Bagian 52

4.5K 251 1
                                    

Riana berlahan membuka matanya, melihat sekelilingnya begitu gelap. Tangannya begitu terasa nyeri dan sakit. Ia mengedarkan pandangannya yang terbatas, karna suasana gelap gulita.

"Dika.." panggil Riana lirih. Suasana kali ini cukup membuat dirinya merinding, begitu sunyi dan pandangan yang hitam pekat.

"Dika kamu dimana?" Panggil Riana lagi, Riana semakin takut saat tak ada sauttan. Ia seperti berada di ruang hampa yang gelap.

"Rioo!" Teriak Riana lebih keras.

"Rio kamu dimana!" Teriaknya lagi. Kini dirinya mulai cemas. Berlahan ia berdiri dari duduknya. Mencoba meraba sekitar, karna pandangan mata yang tak nampak.

"KEMBALIKAN RIO!! AKU TAU INI PASTI ULAH KAMU KAN DEMIAN!" Riana kembali berteriak, menaikkan beberapa oktafnya.

"DEMIANN!!!" Jerit Riana hingga ia terisak sendiri. Takut. Cuma itu yang Riana rasakan sekarang. Ruangan yang di tempatinya begitu tenang, sunyi dan hitam gelap.

"Nando.." tiba-tiba saja ia memanggil nama itu pelan. Riana memilih untuk duduk di atas lantai yang dingin. Tangannya sakit, pikirannya takut. Membuat dirinya ingin pulang kepelukan orang tuanya.

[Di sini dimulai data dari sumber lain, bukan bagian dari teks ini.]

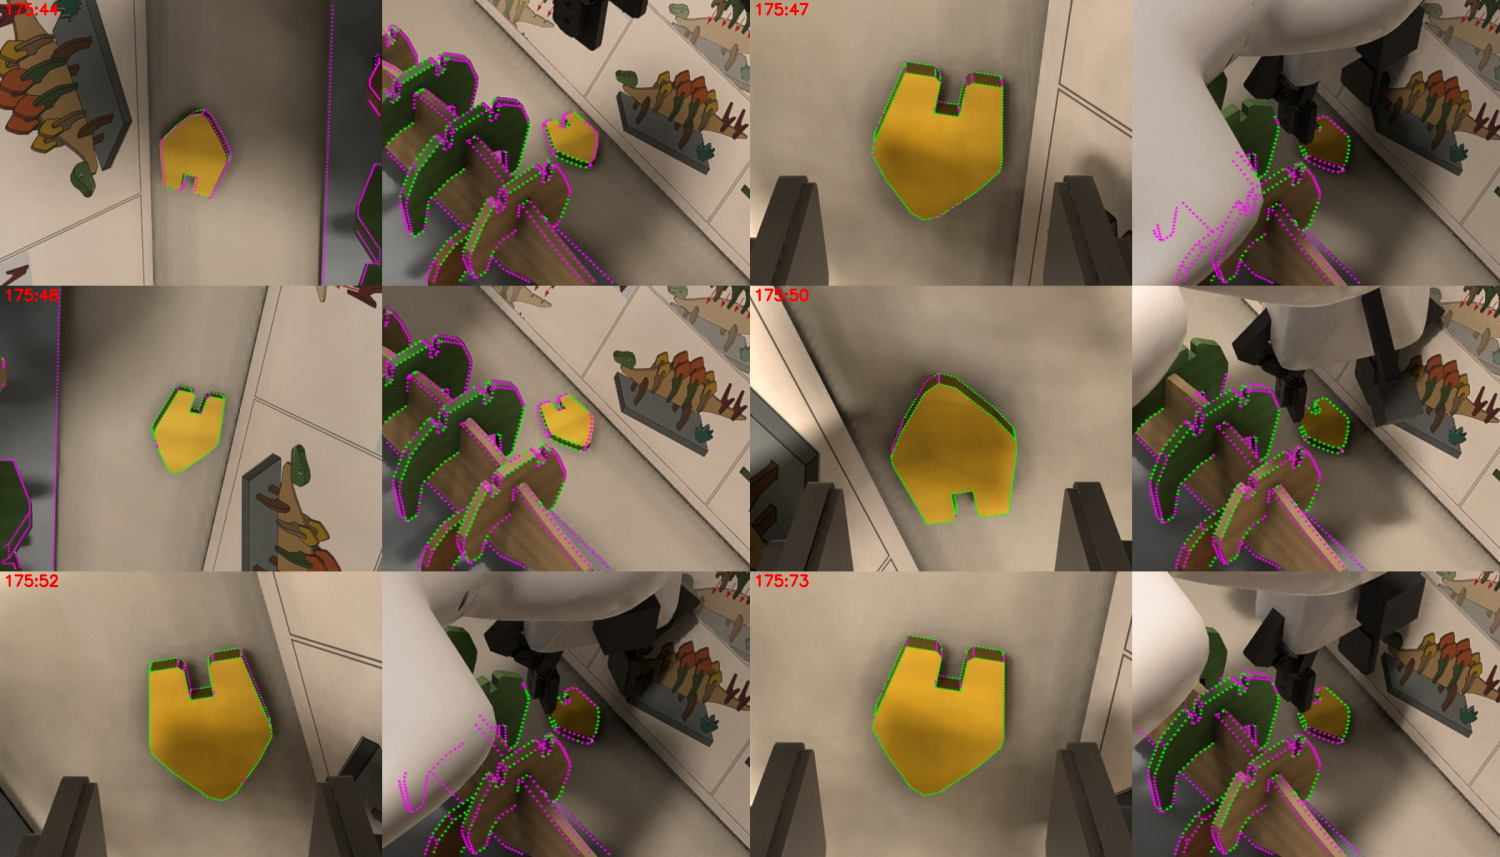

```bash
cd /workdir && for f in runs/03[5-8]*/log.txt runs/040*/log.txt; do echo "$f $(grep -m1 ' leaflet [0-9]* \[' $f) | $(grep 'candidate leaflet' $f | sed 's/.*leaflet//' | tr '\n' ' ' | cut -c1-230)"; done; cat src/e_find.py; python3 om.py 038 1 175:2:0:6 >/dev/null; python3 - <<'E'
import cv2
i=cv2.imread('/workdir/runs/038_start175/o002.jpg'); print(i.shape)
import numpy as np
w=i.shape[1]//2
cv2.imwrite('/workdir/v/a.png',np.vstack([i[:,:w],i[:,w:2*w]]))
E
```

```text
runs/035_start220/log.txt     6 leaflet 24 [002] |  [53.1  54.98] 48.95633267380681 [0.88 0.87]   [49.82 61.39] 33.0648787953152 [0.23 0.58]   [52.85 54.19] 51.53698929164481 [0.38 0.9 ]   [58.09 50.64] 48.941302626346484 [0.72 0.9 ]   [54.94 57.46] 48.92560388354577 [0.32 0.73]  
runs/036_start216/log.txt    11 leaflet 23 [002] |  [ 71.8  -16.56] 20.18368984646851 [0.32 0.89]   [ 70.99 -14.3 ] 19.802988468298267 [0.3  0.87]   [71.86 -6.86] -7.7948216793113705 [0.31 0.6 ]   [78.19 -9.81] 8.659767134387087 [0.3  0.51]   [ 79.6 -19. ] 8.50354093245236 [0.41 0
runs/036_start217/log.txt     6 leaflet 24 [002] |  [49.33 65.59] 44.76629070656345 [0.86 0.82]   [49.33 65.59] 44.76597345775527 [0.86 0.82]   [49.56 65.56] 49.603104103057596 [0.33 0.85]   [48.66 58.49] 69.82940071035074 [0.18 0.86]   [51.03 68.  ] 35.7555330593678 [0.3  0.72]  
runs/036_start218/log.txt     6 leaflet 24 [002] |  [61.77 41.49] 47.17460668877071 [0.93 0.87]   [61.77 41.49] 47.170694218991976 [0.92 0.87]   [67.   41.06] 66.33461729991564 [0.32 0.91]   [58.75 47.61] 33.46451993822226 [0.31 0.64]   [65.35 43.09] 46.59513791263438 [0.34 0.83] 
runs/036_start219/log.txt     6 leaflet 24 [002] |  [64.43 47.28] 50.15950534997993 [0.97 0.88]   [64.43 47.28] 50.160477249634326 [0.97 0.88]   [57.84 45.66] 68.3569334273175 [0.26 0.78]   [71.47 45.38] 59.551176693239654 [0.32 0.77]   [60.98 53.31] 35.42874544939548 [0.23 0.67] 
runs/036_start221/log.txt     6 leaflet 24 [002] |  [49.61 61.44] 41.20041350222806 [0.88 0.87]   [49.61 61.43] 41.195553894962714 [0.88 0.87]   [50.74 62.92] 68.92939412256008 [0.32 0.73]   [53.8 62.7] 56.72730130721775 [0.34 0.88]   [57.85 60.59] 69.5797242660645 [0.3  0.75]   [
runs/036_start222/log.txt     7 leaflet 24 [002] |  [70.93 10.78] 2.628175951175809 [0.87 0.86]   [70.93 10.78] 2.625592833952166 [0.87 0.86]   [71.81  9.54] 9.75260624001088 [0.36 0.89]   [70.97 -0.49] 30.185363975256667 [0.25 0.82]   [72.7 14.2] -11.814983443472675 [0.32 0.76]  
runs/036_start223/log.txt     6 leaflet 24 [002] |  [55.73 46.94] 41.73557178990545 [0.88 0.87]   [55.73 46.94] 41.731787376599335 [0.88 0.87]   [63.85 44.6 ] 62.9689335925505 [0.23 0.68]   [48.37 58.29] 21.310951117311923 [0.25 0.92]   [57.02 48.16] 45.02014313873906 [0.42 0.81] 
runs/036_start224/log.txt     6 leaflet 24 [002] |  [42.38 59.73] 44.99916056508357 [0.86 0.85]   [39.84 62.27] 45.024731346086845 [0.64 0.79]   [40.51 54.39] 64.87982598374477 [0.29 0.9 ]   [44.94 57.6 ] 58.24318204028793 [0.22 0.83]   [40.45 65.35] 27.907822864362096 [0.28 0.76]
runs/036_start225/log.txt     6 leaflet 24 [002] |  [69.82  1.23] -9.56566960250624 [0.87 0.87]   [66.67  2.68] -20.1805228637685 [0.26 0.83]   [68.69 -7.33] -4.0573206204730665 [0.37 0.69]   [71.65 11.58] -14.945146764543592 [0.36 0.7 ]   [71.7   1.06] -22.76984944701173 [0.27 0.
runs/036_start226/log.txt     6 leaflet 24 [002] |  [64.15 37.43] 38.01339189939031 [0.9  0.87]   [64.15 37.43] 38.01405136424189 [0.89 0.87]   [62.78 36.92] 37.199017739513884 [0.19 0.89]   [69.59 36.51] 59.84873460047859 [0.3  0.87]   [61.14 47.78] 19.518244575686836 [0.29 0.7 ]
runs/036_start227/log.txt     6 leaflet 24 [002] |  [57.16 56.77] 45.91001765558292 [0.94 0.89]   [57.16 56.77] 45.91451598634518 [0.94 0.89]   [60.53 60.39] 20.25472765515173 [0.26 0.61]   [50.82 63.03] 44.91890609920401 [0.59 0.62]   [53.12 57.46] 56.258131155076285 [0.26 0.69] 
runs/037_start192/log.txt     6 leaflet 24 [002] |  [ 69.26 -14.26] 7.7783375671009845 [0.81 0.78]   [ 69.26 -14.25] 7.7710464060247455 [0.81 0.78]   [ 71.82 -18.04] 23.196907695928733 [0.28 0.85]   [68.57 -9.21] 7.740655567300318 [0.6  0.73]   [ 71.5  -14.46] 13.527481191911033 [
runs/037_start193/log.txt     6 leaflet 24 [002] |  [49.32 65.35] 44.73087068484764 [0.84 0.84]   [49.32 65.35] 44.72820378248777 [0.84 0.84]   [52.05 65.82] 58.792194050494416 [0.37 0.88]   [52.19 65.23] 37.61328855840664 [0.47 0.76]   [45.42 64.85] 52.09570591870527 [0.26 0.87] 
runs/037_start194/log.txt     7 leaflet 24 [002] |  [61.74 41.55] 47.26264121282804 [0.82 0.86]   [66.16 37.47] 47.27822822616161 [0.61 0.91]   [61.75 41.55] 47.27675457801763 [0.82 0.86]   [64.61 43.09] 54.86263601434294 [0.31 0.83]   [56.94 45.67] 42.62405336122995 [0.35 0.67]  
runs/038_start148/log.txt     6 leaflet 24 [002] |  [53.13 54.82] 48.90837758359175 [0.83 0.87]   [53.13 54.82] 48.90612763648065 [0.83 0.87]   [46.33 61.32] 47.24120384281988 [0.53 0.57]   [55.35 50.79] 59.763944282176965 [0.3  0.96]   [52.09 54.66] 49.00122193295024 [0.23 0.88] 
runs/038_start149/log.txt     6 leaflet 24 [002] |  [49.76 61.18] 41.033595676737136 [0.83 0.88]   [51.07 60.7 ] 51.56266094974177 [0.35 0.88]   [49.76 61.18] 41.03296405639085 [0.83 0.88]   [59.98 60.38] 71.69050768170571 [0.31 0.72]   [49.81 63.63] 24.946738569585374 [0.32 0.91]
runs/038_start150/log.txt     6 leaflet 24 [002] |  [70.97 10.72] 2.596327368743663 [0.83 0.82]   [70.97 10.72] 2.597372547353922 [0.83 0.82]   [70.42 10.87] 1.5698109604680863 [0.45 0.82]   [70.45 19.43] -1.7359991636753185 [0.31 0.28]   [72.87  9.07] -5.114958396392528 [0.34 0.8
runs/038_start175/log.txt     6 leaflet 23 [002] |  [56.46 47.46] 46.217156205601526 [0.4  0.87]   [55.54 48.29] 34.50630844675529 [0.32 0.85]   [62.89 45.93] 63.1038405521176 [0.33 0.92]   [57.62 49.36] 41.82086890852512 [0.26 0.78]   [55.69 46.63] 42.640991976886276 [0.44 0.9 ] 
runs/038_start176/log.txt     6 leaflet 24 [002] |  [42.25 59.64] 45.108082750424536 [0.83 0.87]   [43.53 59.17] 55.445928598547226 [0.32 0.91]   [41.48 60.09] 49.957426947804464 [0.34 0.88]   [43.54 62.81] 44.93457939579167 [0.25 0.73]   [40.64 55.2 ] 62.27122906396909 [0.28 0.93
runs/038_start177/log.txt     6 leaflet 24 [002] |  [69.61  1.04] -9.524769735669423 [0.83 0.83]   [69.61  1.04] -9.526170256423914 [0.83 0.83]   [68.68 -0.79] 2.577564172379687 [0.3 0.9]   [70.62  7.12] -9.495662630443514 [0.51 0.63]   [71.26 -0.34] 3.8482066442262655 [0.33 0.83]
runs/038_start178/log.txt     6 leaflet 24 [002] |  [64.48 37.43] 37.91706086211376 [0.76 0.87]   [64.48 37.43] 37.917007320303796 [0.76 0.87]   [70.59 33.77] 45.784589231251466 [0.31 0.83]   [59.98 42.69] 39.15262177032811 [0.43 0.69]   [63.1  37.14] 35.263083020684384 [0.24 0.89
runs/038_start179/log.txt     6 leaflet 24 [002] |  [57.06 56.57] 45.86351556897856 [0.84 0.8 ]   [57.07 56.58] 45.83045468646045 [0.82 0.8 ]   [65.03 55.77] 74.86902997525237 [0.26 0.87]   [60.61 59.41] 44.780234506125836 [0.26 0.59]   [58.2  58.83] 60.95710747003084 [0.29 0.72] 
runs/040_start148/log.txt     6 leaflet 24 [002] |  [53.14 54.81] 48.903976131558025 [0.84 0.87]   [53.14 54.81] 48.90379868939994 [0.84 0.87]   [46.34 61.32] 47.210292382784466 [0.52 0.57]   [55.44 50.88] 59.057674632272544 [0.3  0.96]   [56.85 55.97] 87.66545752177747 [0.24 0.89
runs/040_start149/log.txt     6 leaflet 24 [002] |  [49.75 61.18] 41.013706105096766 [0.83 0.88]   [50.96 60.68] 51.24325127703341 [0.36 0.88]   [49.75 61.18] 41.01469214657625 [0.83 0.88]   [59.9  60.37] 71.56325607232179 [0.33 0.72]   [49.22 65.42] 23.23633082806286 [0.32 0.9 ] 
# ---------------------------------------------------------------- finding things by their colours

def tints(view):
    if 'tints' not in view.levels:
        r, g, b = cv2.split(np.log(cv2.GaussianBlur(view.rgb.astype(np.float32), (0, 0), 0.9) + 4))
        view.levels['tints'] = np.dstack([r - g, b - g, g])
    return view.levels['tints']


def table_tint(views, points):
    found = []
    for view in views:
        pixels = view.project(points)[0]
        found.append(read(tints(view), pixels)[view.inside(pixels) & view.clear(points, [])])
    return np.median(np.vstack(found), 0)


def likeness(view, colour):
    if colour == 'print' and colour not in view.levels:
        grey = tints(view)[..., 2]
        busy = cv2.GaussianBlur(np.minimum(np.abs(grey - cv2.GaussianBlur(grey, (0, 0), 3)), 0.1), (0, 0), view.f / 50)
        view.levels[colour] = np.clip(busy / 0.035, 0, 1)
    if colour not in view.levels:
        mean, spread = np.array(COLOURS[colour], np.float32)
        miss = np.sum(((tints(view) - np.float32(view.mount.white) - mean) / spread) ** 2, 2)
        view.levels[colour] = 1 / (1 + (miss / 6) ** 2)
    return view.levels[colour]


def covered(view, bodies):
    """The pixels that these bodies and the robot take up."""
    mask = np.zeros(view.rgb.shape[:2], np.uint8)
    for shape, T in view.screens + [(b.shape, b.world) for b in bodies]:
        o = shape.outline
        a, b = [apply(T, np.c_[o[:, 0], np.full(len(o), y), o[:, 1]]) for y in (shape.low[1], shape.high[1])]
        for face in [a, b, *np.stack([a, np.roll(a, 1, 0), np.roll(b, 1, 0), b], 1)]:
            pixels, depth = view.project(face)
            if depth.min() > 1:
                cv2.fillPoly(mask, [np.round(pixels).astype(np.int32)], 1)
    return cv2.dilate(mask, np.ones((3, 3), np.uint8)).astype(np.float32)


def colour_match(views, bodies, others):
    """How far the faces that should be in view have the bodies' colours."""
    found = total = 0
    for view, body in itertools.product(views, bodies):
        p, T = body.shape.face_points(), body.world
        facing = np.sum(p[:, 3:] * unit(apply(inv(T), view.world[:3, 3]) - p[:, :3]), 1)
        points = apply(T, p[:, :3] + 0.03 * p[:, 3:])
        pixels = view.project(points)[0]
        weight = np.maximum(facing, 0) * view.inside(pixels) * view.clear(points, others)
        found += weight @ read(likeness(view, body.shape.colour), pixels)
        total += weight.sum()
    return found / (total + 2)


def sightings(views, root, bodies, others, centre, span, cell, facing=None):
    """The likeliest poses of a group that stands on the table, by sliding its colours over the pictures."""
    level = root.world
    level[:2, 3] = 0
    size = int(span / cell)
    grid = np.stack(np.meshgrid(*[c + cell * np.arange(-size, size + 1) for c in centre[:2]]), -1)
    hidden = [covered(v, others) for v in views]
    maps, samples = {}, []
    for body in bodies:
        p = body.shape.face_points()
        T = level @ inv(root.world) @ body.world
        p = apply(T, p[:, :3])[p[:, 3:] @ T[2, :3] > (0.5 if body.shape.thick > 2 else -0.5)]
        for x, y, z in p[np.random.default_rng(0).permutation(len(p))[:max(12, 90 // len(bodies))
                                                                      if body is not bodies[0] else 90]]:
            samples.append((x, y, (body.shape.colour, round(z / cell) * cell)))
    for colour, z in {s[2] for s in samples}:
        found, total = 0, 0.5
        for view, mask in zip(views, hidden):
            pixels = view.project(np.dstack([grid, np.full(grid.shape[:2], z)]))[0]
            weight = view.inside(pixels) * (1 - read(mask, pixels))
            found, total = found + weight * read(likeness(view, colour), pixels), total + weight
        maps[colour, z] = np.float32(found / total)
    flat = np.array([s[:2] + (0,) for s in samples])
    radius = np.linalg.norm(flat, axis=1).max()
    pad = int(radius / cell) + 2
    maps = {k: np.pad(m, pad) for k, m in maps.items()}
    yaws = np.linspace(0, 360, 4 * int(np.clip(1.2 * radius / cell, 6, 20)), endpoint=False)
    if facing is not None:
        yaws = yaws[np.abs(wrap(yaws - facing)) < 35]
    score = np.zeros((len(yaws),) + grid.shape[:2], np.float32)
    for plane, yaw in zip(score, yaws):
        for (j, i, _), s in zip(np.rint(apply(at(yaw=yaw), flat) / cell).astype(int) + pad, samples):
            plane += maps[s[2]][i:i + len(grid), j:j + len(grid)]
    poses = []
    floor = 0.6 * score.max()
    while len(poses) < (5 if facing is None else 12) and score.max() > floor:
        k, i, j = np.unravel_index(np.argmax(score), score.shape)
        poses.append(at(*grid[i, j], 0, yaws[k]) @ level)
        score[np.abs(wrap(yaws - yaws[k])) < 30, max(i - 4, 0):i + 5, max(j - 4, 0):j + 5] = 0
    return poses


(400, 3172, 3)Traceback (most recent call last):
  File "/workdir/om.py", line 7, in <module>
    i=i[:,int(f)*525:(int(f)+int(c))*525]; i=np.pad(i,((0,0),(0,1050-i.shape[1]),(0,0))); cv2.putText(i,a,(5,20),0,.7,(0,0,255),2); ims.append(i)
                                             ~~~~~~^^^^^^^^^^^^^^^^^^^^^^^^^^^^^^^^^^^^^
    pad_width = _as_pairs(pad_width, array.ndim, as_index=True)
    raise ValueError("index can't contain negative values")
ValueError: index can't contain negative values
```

"Riana takut." Lirihnya sangat pelan, karna tenggelam oleh isakkan tangisnya.

Riana menunduk terisak.

***
Sedangkan di tempat lain, hati dan pikiran Rio kalang kabut. Mendengar isak tangis dan jerittan Riana yang sengaja di putar dengan speaker keras. Membuat satu ruangan besar ini mendengar jerit dan isakkan gadis itu.

"Apa maksud semua ini?!" Rio berhasil membanting kuat tubuh Demian, dan menekan kuat sarung tinjunya di leher pria dihadapannya.

"Aku bisa patahhin lehermu dengan tiga kali pukul. Jangan main-main De! DIMANA RIANA SEKARANG!!" Teriak Rio keras. Bagas yang sudah khawatir cukup tersentak. Rio yang menakutkan kembali hadir. Bahkan lebih menakutkan dari yang dikira.

Demian tersenyum sinis.

Tekanan tangan Rio cukup membuat dada pria itu sesak. Seolah oksigen yang ia hirup belum sampai pada paru-parunya.

"Selesaikan pertandingan ini. Nanti kamu juga bakal tau, entah kamu yang akan membawanya pulang sendiri, atau jiwamu saja yang hanya bisa melihatnya menangis."

"Brengsek!" Desis Rio dan menghujammi Demian dengan pukulan bertubi-tubi. Namun, sudah lebih dulu di tepis, hingga pria itu dapat memutar balikkan keadaan. Rio kini berada di bawahnya.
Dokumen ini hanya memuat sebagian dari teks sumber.